Lots of press attention being paid to the possible reopening of the Halki Seminary in the wake of Patriarch Kirill’s visit to the Ecumenical Patriarchate. (The patriarch is now back in Moscow where he met with President Obama.)
In his analysis of the Bartholomew-Kirill meeting for Today’s Zaman, Ali Murat Yel argues for a reopening of the seminary (known to Turks as Heybeliada) if the Turkish state “wishes to be counted among the civilized and democratic countries in the world.” The writer also said that “Istanbul is anxious about the revival and renaissance of the Russian Church, as its weight and power might lead it to claim the overarching leadership of the Orthodox Church in the near future.

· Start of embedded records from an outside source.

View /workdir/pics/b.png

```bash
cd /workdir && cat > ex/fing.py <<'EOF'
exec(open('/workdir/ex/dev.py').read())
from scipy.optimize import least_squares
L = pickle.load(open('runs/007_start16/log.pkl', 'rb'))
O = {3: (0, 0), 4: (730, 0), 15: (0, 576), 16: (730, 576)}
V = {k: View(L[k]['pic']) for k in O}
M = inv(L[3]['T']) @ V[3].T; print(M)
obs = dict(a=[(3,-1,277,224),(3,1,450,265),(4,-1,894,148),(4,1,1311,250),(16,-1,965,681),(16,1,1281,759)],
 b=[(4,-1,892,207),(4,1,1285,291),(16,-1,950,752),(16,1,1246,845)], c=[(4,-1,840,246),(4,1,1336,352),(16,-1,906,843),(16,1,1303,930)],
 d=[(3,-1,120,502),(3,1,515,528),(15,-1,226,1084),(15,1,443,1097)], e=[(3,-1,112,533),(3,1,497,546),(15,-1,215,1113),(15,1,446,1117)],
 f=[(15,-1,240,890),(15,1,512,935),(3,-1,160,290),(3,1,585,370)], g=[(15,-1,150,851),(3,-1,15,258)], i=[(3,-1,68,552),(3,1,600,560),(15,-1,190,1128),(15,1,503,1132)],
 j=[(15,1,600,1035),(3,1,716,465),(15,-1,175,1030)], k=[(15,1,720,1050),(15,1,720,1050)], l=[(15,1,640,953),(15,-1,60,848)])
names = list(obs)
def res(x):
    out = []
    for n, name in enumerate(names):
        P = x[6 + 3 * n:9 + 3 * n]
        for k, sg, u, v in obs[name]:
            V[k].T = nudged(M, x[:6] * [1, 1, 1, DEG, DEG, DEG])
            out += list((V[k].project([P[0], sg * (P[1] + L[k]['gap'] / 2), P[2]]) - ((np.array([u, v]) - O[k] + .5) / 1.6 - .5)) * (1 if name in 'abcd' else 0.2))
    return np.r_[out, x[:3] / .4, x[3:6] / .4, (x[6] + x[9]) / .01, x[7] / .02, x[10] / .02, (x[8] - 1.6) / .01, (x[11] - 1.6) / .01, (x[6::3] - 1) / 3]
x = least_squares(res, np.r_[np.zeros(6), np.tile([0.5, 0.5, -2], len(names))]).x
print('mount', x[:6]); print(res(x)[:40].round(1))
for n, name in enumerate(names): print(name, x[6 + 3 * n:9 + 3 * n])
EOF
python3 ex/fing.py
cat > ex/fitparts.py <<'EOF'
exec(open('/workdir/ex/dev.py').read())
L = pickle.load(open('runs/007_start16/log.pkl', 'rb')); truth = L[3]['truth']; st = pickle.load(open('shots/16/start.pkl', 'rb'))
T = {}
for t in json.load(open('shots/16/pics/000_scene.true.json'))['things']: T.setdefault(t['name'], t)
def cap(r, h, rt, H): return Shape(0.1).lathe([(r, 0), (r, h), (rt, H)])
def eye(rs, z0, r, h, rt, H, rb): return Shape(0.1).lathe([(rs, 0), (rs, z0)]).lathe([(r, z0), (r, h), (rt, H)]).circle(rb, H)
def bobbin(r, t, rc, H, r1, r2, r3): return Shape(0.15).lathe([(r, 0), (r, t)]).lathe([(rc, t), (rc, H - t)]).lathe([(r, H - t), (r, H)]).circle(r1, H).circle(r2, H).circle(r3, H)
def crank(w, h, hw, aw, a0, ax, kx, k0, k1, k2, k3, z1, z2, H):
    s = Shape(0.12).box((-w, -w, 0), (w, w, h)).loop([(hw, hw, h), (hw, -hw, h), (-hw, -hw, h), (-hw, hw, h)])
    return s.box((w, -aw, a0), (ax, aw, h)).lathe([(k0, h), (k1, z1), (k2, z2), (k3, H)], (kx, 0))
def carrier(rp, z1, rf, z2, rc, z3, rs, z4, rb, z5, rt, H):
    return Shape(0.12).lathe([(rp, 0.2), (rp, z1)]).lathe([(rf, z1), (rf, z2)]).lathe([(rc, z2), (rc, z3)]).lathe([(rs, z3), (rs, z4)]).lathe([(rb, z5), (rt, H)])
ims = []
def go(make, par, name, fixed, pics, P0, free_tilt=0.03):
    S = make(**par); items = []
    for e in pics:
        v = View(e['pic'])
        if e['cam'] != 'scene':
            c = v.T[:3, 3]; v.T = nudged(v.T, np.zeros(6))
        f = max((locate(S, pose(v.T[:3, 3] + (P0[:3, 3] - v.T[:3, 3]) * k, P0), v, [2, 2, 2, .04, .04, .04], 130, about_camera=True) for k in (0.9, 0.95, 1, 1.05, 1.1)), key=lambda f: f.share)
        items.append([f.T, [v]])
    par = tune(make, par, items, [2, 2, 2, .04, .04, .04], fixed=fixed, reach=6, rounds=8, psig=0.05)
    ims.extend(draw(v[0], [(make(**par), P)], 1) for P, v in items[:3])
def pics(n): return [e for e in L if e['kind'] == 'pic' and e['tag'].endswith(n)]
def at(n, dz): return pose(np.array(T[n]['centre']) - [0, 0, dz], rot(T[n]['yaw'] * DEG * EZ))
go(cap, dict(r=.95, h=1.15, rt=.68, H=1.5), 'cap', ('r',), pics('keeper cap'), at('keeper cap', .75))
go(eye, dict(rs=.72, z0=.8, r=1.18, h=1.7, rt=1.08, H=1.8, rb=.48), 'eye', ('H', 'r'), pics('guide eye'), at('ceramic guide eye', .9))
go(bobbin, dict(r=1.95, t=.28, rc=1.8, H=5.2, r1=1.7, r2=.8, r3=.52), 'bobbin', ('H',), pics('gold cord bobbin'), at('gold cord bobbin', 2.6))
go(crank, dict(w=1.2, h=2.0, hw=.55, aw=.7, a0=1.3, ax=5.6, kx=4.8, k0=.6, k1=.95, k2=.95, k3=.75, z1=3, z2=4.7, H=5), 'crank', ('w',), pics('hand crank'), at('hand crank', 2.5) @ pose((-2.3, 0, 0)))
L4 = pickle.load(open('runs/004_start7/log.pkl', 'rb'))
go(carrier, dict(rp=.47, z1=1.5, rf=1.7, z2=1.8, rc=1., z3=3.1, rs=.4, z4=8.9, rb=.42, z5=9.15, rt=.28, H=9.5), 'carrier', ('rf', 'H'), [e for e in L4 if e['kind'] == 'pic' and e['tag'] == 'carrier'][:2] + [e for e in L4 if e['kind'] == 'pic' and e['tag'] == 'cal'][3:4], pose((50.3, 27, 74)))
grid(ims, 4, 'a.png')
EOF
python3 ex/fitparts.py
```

The claim would not be groundless because the Patriarchate of Moscow has some 95 million followers, which constitute more than one third of the 250 million Orthodox worldwide.” Then there’s the problem of where to find Turkish clergy for the Ecumenical Patriarchate:
The closure of the seminary by the Turkish state was something against religious liberties in the first place. The Turkish state will allow the İstanbul patriarch to take and discuss the issue with foreign officials and garner support for the cause by keeping it closed. Otherwise, the clergy of the İstanbul Patriarchate will continue to receive their education in Greek seminaries or the monastery of Mount Athos in Greece. Furthermore, the state insists on having a Turkish citizen as a patriarch, yet it will be more difficult in the future to find a Turkish citizen to lead the İstanbul Church unless they are educated in Turkey. Otherwise, the İstanbul Church would be forced to naturalize clergy coming from other countries, without any knowledge of Turkish society or the state’s attitude towards the Church. These naturalized officials would also rely on their native countries in times of difficulty.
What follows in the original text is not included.